GWS chair recommends Pride Month reading selections

Originally established to commemorate the 1969 Stonewall Uprising in New York City, Pride Month has become a nearly worldwide celebration of LGBTQ+ people and communities.

To honor and celebrate Pride Month, Rosaria Pisa, chair of URI’s Department of Gender and Women’s Studies, recommends several books that offer moving accounts of the lives of LGBTQ+ people.

Stone Butch Blues, Leslie Feinberg

“This historical, part-autobiographical, novel represents one of the most powerful tellings of the long and fraught road of coming out first as a lesbian (butch-lesbian) in the 1970s, then discovering and claiming a transgender identity later in life. Feinberg reveals in pain-staking detail the complex process of finding the language for naming the self, shaping self-presentation to reflect your most authentic self, and identifying with a community that, in reflecting and accepting you, makes you visible and fully human. This story more than any other has impacted how I understand my gender and sexual identities. Going along on Feinberg’s journey, I found myself.”

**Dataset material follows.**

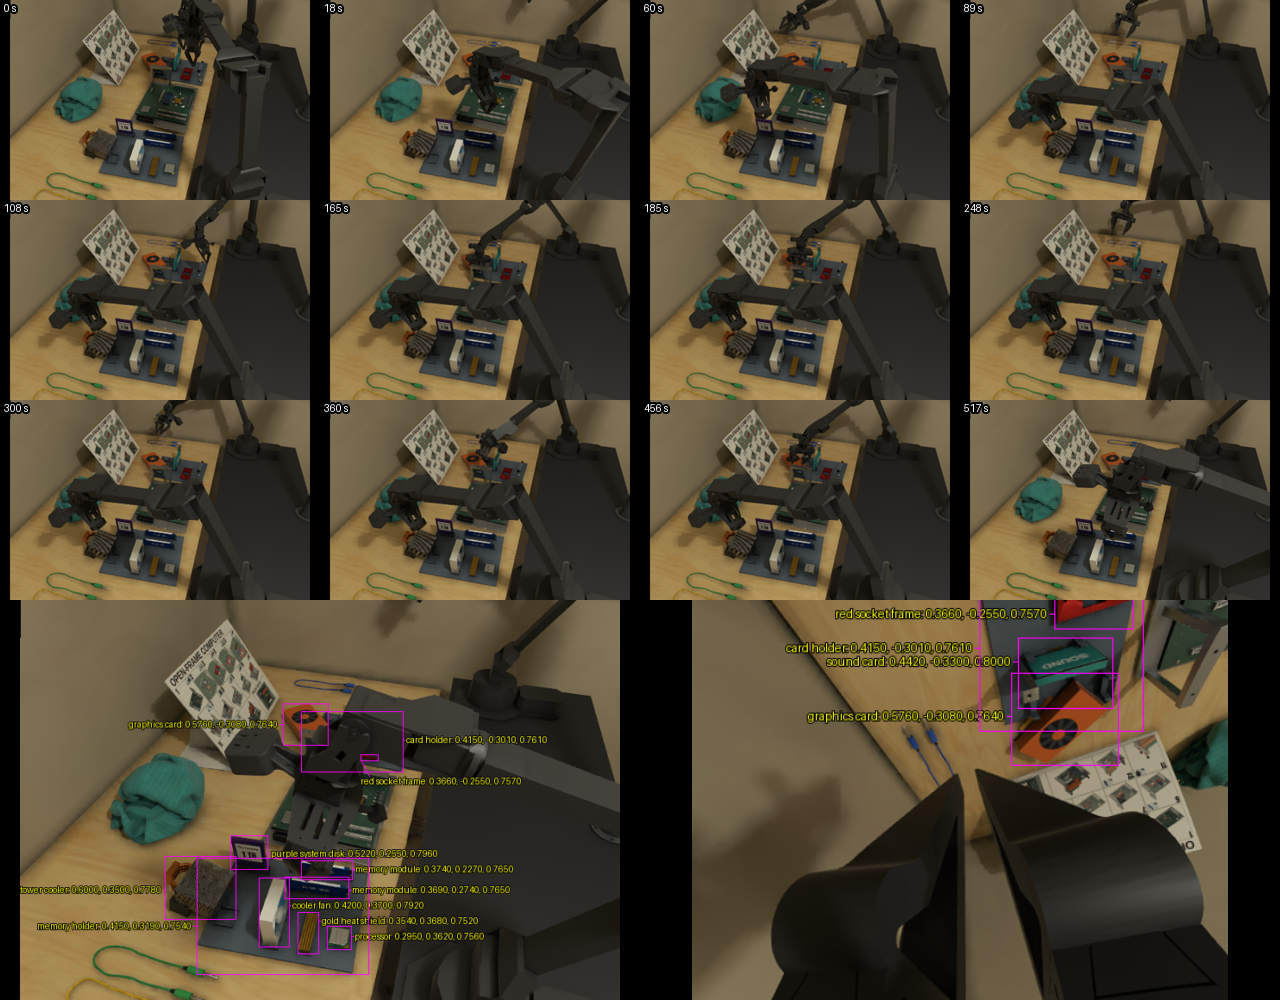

This Bridge Called My Back, Cherrie L. Moraga and Gloria Anzaldua

“I was introduced to this book as a graduate student in the early 1990s. It remains a critical encounter with intersectional thinking and the politics of race, class, gender, and sexuality. As companions to this book, I recommend Cherrie Moraga’s Loving in the War Years: Lo Que Nunca Pasó por sus Labios (1983, South End Press, new edition 2021), a book that mixes essays, poetry, and journaling to capture the reality and magical realism of Chicana women and  lesbians.  I also recommend Gloria Anzaldua’s Borderlands/La Frontera: The New Mestiza (2007) that takes-up the multiple borders, dimensions (e.g. cultural, social, psychic) and therefore identities we are forever crossing, shaping, and claiming. These three books that center marginalized experiences, with the last two capturing Chinana/Latinx experiences, remain timely engagements for delving into the personal, social, and political costs of naming/claiming selfhood while navigating the slippery terrains of power.”

On Earth We’re Briefly Gorgeous, Ocean Vuong

“I am currently reading this beautifully written novel that explores the intersection of masculinity, race, class, sexuality, and immigration. Vuong, a Vietnamese American, writes about the embodiment of intergenerational traumas rooted in war and diasporic liminality while also navigating life as a gay man in America.” 

 

Homie, Danez Smith

“I am also currently reading this collection of poems by Danez Smith, a Black Queer, POZ poet and performer. The poems explore Blackness, masculinity, queerness, friendship, being and joy, and loss.”